Like Cerebras, AMD has found an answer: split the functions up so that only the bits that can justify the fancy new process get it. The other elements, such as memory and I/O managers, called “uncore” in the world of AMD and Intel, can go onto silicon made on older processors. You then take those bits and assemble them together in one package for the whole thing to be sold as one device. This has the spinoff benefit of making it easier to offer lots of different options, such as a range of core counts in the case of AMD’s multicore processors.

Other companies are looking seriously at the chiplet option, where you do not necessarily design all your own bits but buy in components such as processor complexes and I/O interfaces. It is much like ordering parts for a PCB, conceptually. Practically, things get tricky when dealing with chips shorn of their usual packaging.

At the recent Technology Unites Global Summit, organised by trade group SEMI, Yin Chang, senior vice president of OSAT specialist ASE Group, went through a list of the options chipmakers have to put multiple chips into one package. Even foundry TSMC, which started a sideline in packaging technology some years ago, has three different approaches. Which technique to use is a far from straightforward choice.

Intel’s programmable-logic unit, which competes with Xilinx, the company that AMD decided to buy last year, likes to use its parent’s EMIB technology. This puts tiny chips that are blank except for circuit traces underneath two adjoining chips. This provides a cleaner signal path between them than trying to use copper wiring drawn onto the surface of the surrounding plastic package. These chiplets for chiplets avoid the need to put high-speed I/O interfaces onto the core digital device. EMIB works well because the interfaces to those interfaces can easily be placed on either side of the core device.

When you look at something like a multicore processor, an approach like EMIB does not work so well because signals may have to cross several chips to get to the destination. One answer might seem to be to just use one big EMIB-type layer: a silicon interposer. This has two drawbacks. It’s expensive given that you need to make blank wafers and use them as glorified PCBs. A second drawback is that electrical signals cannot easily cross a lump of silicon that big. You either need active repeaters on the interposer or you redesign the I/O on the chips that sit on top. By this point, you might as well bite the bullet and design those I/O channels to work on the copper channels used on conventional packages. That is more or less what AMD does.

Another problem is how much area these multichip packages take up. You could stack chips on top of each other, which is already a common approach in the processor-and-memory devices that go into mobile phones. This is only a cheap option if you have the wiring go around the outside and, again, design the I/O to cope with PCB-style routing. That increases power consumption. One way to avoid that is to drill holes through the chips themselves and use through-silicon vias (TSVs) to route signals from the bottom to the top. The bad news is that TSVs chew up a lot of area because they create stress around each little channel. And they are expensive. AI customers are looking to use a 3D-stacked memory format called HBM, but even they balk at the cost.

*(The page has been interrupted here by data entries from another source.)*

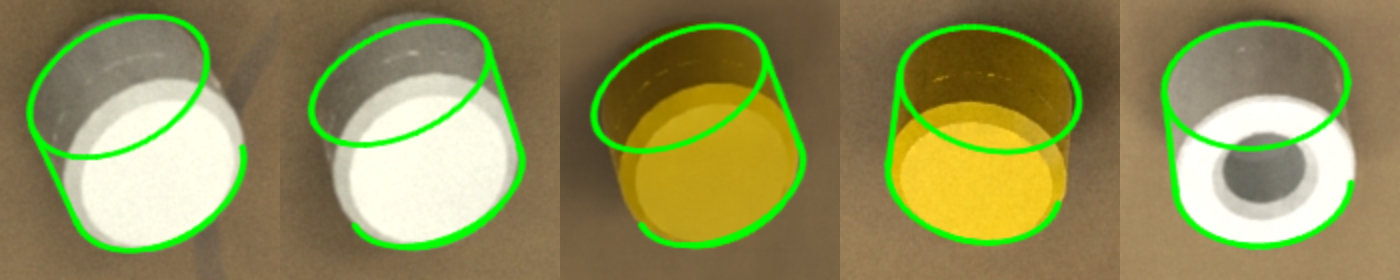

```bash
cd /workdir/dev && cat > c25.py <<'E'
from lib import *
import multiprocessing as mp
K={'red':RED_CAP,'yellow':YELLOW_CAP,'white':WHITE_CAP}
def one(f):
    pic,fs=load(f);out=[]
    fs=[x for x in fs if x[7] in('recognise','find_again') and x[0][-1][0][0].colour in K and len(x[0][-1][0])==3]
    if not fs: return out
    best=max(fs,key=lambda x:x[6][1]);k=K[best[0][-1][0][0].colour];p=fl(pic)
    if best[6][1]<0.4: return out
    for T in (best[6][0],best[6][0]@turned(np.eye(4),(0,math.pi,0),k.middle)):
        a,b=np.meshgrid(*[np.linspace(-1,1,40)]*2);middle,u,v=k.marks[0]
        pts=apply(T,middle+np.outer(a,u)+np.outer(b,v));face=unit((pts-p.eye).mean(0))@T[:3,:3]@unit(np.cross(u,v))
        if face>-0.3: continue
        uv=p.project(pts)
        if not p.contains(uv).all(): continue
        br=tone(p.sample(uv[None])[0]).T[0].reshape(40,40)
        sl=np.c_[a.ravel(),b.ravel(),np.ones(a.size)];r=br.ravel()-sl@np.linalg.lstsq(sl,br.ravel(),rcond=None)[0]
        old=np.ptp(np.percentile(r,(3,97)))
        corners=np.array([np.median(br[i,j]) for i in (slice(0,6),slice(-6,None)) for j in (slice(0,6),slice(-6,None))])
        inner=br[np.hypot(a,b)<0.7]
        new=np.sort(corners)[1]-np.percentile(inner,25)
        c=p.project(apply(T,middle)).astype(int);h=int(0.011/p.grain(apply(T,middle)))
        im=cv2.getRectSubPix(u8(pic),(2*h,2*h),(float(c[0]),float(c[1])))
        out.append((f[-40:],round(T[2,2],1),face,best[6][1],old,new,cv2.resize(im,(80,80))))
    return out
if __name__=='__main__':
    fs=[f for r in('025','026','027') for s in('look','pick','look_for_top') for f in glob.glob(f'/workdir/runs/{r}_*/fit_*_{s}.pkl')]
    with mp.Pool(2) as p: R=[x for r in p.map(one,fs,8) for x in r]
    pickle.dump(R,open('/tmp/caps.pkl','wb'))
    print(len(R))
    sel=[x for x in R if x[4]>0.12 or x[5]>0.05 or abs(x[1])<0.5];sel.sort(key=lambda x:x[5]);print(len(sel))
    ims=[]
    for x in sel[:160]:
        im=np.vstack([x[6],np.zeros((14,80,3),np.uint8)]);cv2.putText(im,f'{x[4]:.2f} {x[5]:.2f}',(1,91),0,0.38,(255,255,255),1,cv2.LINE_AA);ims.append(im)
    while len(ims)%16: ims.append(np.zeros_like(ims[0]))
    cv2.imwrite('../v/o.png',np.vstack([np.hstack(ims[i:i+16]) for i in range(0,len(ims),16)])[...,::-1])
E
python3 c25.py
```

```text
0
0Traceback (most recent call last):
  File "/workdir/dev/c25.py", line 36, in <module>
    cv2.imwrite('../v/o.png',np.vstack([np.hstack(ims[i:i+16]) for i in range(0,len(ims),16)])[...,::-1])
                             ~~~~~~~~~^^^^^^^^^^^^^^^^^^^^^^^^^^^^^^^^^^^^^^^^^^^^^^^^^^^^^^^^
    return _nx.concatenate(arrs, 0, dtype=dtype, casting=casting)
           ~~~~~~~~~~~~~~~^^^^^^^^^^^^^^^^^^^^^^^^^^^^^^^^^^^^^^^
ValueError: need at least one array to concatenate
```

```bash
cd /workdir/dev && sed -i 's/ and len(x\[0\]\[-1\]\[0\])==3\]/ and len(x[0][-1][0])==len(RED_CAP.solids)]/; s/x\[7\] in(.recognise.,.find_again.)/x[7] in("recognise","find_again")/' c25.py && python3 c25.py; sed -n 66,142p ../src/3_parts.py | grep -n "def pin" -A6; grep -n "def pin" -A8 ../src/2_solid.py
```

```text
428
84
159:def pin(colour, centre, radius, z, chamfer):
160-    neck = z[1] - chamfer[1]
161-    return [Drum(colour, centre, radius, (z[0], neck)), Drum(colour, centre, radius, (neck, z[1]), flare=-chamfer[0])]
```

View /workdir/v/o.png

On top of these choices, chipmakers are faced with the problem of how to test their devices before they go into these more complex packages. Right now, the answer is they don’t. The kind of testing you can do before a device is packaged is pretty limited. If a chip is a dud, it will render the combo useless, but there isn’t a good way to tell for sure if it is a dud before it goes in. So they do a bit of basic screening and try to exploit techniques such as redundancy in the hope that any flaws are not complete chip killers.

These issues mean that packaging is becoming a much more important part of the picture and it will take some years before winners emerge. They will be those companies who can find a way to combine low cost with performance, perform effective pre-screening of the incoming devices and possibly find a way to come up with a less complex array of choices.